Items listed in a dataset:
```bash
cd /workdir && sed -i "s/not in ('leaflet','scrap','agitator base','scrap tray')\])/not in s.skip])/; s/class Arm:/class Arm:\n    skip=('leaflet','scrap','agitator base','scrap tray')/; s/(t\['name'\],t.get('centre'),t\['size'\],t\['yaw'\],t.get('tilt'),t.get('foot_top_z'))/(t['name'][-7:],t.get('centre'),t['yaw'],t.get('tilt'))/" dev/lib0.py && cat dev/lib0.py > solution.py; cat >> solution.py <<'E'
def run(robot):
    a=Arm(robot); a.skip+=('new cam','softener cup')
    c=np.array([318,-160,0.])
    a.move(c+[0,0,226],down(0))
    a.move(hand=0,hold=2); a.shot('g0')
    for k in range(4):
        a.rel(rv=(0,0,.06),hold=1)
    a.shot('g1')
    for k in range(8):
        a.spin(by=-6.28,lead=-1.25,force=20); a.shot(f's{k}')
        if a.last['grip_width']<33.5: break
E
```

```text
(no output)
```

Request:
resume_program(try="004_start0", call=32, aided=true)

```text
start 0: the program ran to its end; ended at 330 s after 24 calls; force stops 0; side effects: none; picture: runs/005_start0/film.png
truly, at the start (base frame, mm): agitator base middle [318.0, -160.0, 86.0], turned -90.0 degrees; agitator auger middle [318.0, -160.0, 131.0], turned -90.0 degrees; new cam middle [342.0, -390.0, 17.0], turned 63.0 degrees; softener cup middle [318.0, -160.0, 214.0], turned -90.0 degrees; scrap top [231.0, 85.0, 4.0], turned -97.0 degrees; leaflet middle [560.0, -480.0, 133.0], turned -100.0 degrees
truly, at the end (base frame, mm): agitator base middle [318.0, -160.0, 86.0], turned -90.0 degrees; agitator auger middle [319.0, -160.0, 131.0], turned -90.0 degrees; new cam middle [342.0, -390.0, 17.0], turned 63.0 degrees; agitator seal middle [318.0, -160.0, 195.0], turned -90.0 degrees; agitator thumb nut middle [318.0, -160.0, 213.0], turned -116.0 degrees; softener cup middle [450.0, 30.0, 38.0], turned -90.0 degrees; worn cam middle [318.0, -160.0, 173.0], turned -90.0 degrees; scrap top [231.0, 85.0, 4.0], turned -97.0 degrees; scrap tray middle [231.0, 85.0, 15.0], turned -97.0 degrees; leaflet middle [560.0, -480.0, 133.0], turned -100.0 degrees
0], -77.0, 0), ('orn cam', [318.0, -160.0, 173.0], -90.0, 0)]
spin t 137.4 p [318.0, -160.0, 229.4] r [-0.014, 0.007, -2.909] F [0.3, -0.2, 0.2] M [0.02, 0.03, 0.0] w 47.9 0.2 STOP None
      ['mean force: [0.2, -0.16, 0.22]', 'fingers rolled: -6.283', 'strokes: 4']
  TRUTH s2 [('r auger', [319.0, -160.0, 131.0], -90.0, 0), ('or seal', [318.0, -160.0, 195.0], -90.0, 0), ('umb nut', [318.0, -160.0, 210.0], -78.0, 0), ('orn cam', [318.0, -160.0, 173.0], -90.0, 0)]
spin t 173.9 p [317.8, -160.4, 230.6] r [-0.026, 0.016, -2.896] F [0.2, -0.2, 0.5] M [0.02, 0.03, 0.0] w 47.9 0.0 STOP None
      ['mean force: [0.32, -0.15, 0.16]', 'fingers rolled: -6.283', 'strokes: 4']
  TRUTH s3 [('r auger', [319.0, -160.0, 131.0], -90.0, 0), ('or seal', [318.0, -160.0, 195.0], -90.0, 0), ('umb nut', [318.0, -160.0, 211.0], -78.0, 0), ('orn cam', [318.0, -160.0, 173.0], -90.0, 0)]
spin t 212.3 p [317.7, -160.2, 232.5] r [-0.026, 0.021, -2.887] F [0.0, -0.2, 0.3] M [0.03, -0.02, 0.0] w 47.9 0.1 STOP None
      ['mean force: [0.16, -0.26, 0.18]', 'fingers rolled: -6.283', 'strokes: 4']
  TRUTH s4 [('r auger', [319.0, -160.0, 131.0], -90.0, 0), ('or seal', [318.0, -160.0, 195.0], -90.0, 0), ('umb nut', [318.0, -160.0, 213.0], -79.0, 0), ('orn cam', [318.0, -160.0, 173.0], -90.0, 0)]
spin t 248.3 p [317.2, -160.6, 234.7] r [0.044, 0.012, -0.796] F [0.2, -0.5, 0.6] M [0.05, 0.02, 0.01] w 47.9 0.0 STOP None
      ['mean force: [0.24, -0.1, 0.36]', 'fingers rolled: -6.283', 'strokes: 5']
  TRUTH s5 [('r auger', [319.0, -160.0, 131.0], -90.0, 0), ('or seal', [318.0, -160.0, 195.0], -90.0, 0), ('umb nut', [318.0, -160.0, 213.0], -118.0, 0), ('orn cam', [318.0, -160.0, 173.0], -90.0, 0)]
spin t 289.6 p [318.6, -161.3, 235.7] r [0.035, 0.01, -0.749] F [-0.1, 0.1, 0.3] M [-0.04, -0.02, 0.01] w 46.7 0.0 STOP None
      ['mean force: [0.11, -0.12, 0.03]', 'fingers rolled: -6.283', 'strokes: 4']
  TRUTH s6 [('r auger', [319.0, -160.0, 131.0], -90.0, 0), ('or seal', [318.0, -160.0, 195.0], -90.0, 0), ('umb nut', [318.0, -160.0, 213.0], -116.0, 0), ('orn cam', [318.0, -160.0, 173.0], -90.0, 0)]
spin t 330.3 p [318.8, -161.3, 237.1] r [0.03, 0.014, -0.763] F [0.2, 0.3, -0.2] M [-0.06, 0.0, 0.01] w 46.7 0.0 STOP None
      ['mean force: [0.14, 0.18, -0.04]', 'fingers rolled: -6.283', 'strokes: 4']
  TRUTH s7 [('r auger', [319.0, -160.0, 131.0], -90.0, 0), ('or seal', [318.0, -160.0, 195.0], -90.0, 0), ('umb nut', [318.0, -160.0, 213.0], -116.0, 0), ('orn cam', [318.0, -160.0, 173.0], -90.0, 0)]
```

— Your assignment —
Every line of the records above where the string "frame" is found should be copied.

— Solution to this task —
truly, at the start (base frame, mm): agitator base middle [318.0, -160.0, 86.0], turned -90.0 degrees; agitator auger middle [318.0, -160.0, 131.0], turned -90.0 degrees; new cam middle [342.0, -390.0, 17.0], turned 63.0 degrees; softener cup middle [318.0, -160.0, 214.0], turned -90.0 degrees; scrap top [231.0, 85.0, 4.0], turned -97.0 degrees; leaflet middle [560.0, -480.0, 133.0], turned -100.0 degrees
truly, at the end (base frame, mm): agitator base middle [318.0, -160.0, 86.0], turned -90.0 degrees; agitator auger middle [319.0, -160.0, 131.0], turned -90.0 degrees; new cam middle [342.0, -390.0, 17.0], turned 63.0 degrees; agitator seal middle [318.0, -160.0, 195.0], turned -90.0 degrees; agitator thumb nut middle [318.0, -160.0, 213.0], turned -116.0 degrees; softener cup middle [450.0, 30.0, 38.0], turned -90.0 degrees; worn cam middle [318.0, -160.0, 173.0], turned -90.0 degrees; scrap top [231.0, 85.0, 4.0], turned -97.0 degrees; scrap tray middle [231.0, 85.0, 15.0], turned -97.0 degrees; leaflet middle [560.0, -480.0, 133.0], turned -100.0 degrees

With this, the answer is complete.